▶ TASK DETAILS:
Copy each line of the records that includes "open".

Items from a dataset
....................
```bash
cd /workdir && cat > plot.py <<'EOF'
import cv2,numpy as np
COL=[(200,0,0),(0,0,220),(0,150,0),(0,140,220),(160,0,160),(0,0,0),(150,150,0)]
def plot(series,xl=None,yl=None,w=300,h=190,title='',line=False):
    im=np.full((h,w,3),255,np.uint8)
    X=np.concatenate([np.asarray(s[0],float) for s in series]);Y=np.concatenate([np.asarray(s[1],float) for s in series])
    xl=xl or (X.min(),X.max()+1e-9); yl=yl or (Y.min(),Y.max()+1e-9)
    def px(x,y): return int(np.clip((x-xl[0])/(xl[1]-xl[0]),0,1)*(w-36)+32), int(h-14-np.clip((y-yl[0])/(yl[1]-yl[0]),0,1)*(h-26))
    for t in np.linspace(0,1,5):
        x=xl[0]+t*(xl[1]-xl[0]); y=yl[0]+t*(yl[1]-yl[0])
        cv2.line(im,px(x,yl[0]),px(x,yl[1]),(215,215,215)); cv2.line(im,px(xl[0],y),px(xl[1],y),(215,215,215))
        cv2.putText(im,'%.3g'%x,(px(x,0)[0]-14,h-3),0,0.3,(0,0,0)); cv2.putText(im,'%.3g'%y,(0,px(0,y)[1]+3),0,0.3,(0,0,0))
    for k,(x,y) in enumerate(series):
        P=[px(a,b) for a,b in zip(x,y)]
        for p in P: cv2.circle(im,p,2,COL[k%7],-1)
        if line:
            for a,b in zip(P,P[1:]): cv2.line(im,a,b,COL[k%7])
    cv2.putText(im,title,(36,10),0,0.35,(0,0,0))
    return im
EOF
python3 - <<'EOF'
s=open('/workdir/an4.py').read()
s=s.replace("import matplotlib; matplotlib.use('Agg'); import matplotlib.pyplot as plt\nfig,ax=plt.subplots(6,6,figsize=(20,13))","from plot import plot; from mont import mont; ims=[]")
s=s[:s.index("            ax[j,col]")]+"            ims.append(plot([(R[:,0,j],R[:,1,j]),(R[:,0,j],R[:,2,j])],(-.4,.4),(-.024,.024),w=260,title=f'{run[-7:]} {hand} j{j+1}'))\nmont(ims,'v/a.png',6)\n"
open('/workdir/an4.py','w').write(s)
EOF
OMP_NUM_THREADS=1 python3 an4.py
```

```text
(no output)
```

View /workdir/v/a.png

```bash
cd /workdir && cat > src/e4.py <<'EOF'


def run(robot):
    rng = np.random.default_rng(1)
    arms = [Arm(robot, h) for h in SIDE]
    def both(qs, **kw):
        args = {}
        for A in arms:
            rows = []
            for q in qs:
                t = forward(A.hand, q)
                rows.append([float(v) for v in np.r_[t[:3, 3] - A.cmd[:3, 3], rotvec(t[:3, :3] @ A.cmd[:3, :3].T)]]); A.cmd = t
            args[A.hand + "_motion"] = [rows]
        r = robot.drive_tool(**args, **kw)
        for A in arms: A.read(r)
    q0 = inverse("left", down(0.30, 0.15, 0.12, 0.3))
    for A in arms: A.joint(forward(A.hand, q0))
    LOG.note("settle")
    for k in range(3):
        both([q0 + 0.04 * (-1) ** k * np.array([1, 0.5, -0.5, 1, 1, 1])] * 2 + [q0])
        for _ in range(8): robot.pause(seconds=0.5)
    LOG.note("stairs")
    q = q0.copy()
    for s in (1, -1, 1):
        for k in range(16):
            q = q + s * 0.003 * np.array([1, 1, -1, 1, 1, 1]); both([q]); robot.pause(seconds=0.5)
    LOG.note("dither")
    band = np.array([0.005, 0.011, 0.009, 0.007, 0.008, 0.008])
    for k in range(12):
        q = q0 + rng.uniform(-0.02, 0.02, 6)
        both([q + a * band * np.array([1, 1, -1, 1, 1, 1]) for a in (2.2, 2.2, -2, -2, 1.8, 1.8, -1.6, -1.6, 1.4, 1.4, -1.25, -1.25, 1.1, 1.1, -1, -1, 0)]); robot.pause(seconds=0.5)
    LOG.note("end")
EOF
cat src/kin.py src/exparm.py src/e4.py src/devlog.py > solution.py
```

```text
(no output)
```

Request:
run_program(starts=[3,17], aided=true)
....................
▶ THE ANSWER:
s=open('/workdir/an4.py').read()
open('/workdir/an4.py','w').write(s)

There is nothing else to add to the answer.